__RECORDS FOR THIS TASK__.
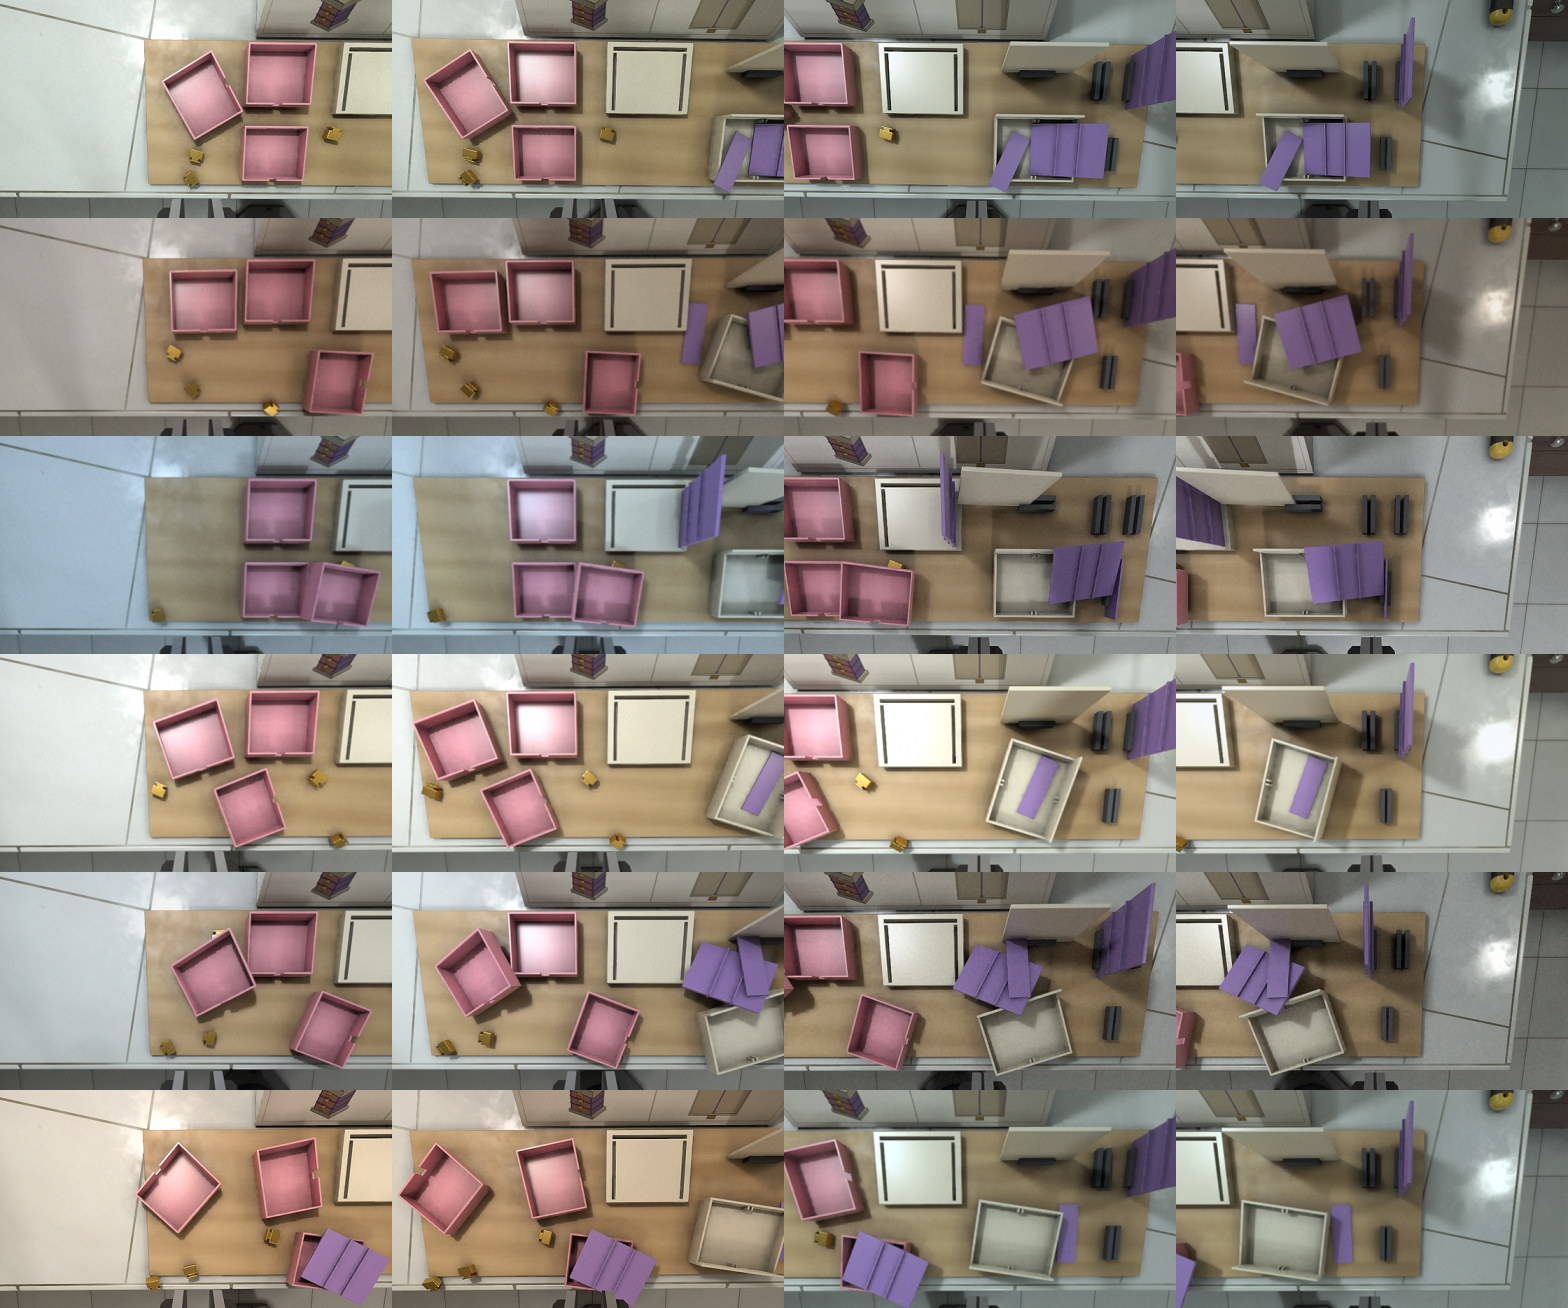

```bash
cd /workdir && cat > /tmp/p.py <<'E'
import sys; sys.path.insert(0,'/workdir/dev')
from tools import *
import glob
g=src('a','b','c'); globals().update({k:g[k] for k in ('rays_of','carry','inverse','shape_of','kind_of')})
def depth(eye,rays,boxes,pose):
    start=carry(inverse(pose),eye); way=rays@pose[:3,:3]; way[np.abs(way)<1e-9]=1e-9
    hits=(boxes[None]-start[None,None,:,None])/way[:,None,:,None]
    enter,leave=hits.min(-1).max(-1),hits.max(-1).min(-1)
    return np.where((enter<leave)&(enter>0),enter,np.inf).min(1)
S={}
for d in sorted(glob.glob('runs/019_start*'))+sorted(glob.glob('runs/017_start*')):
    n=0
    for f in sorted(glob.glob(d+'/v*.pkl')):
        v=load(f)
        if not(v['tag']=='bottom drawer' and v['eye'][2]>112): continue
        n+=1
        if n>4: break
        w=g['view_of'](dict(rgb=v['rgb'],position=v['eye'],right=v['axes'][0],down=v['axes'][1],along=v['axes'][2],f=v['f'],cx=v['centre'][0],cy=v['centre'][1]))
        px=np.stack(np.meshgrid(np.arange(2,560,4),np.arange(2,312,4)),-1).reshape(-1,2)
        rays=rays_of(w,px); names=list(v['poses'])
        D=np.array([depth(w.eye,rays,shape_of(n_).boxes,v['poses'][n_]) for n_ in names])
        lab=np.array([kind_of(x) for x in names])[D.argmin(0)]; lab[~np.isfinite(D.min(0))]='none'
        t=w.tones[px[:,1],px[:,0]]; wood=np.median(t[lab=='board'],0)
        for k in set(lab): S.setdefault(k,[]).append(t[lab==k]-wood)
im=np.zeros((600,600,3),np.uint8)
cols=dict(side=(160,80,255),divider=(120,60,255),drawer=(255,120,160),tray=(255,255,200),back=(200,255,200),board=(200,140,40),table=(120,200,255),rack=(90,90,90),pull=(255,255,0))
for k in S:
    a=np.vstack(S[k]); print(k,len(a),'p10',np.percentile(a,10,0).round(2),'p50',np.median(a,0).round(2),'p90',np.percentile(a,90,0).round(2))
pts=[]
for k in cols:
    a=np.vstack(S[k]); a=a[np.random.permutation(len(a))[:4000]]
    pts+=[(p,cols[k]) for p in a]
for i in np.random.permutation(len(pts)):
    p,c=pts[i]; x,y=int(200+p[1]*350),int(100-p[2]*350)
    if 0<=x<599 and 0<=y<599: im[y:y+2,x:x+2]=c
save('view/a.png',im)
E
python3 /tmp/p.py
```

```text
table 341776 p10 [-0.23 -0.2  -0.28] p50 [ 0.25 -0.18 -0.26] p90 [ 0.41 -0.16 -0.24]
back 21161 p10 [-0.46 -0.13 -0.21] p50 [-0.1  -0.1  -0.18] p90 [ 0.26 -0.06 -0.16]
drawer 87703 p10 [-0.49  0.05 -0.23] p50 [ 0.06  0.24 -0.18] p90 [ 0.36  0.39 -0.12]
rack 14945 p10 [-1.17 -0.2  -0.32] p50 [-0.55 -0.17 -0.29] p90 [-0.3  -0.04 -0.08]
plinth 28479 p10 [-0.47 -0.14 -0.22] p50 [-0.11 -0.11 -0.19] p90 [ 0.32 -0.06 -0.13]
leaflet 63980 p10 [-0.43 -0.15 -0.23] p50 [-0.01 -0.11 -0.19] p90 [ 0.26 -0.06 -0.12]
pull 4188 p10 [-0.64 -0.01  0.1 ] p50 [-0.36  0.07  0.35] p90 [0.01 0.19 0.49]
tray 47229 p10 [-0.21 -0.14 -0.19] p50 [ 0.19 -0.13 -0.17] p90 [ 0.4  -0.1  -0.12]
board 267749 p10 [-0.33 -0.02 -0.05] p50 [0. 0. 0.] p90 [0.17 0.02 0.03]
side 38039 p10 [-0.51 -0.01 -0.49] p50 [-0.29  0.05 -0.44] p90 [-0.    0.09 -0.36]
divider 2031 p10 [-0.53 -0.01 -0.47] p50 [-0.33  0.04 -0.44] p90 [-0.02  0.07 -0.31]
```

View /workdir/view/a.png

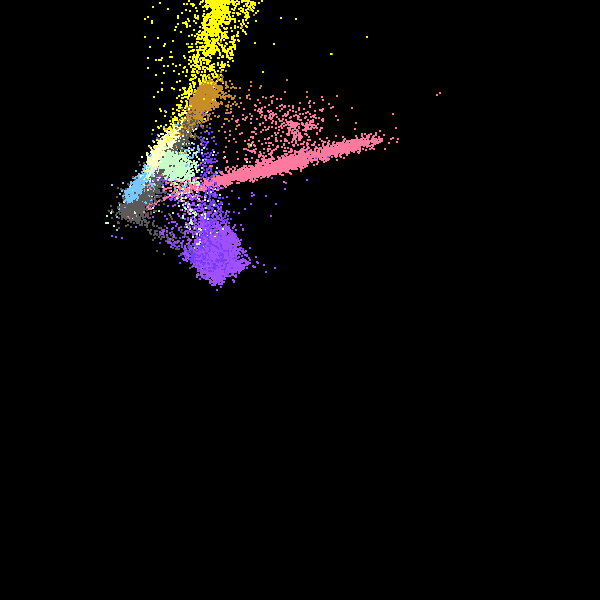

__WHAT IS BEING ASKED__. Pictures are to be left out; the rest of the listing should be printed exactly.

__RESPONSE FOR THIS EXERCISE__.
```bash
cd /workdir && cat > /tmp/p.py <<'E'
import sys; sys.path.insert(0,'/workdir/dev')
from tools import *
import glob
g=src('a','b','c'); globals().update({k:g[k] for k in ('rays_of','carry','inverse','shape_of','kind_of')})
def depth(eye,rays,boxes,pose):
    start=carry(inverse(pose),eye); way=rays@pose[:3,:3]; way[np.abs(way)<1e-9]=1e-9
    hits=(boxes[None]-start[None,None,:,None])/way[:,None,:,None]
    enter,leave=hits.min(-1).max(-1),hits.max(-1).min(-1)
    return np.where((enter<leave)&(enter>0),enter,np.inf).min(1)
S={}
for d in sorted(glob.glob('runs/019_start*'))+sorted(glob.glob('runs/017_start*')):
    n=0
    for f in sorted(glob.glob(d+'/v*.pkl')):
        v=load(f)
        if not(v['tag']=='bottom drawer' and v['eye'][2]>112): continue
        n+=1
        if n>4: break
        w=g['view_of'](dict(rgb=v['rgb'],position=v['eye'],right=v['axes'][0],down=v['axes'][1],along=v['axes'][2],f=v['f'],cx=v['centre'][0],cy=v['centre'][1]))
        px=np.stack(np.meshgrid(np.arange(2,560,4),np.arange(2,312,4)),-1).reshape(-1,2)
        rays=rays_of(w,px); names=list(v['poses'])
        D=np.array([depth(w.eye,rays,shape_of(n_).boxes,v['poses'][n_]) for n_ in names])
        lab=np.array([kind_of(x) for x in names])[D.argmin(0)]; lab[~np.isfinite(D.min(0))]='none'
        t=w.tones[px[:,1],px[:,0]]; wood=np.median(t[lab=='board'],0)
        for k in set(lab): S.setdefault(k,[]).append(t[lab==k]-wood)
im=np.zeros((600,600,3),np.uint8)
cols=dict(side=(160,80,255),divider=(120,60,255),drawer=(255,120,160),tray=(255,255,200),back=(200,255,200),board=(200,140,40),table=(120,200,255),rack=(90,90,90),pull=(255,255,0))
for k in S:
    a=np.vstack(S[k]); print(k,len(a),'p10',np.percentile(a,10,0).round(2),'p50',np.median(a,0).round(2),'p90',np.percentile(a,90,0).round(2))
pts=[]
for k in cols:
    a=np.vstack(S[k]); a=a[np.random.permutation(len(a))[:4000]]
    pts+=[(p,cols[k]) for p in a]
for i in np.random.permutation(len(pts)):
    p,c=pts[i]; x,y=int(200+p[1]*350),int(100-p[2]*350)
    if 0<=x<599 and 0<=y<599: im[y:y+2,x:x+2]=c
save('view/a.png',im)
E
python3 /tmp/p.py
```

```text
table 341776 p10 [-0.23 -0.2  -0.28] p50 [ 0.25 -0.18 -0.26] p90 [ 0.41 -0.16 -0.24]
back 21161 p10 [-0.46 -0.13 -0.21] p50 [-0.1  -0.1  -0.18] p90 [ 0.26 -0.06 -0.16]
drawer 87703 p10 [-0.49  0.05 -0.23] p50 [ 0.06  0.24 -0.18] p90 [ 0.36  0.39 -0.12]
rack 14945 p10 [-1.17 -0.2  -0.32] p50 [-0.55 -0.17 -0.29] p90 [-0.3  -0.04 -0.08]
plinth 28479 p10 [-0.47 -0.14 -0.22] p50 [-0.11 -0.11 -0.19] p90 [ 0.32 -0.06 -0.13]
leaflet 63980 p10 [-0.43 -0.15 -0.23] p50 [-0.01 -0.11 -0.19] p90 [ 0.26 -0.06 -0.12]
pull 4188 p10 [-0.64 -0.01  0.1 ] p50 [-0.36  0.07  0.35] p90 [0.01 0.19 0.49]
tray 47229 p10 [-0.21 -0.14 -0.19] p50 [ 0.19 -0.13 -0.17] p90 [ 0.4  -0.1  -0.12]
board 267749 p10 [-0.33 -0.02 -0.05] p50 [0. 0. 0.] p90 [0.17 0.02 0.03]
side 38039 p10 [-0.51 -0.01 -0.49] p50 [-0.29  0.05 -0.44] p90 [-0.    0.09 -0.36]
divider 2031 p10 [-0.53 -0.01 -0.47] p50 [-0.33  0.04 -0.44] p90 [-0.02  0.07 -0.31]
```

View /workdir/view/a.png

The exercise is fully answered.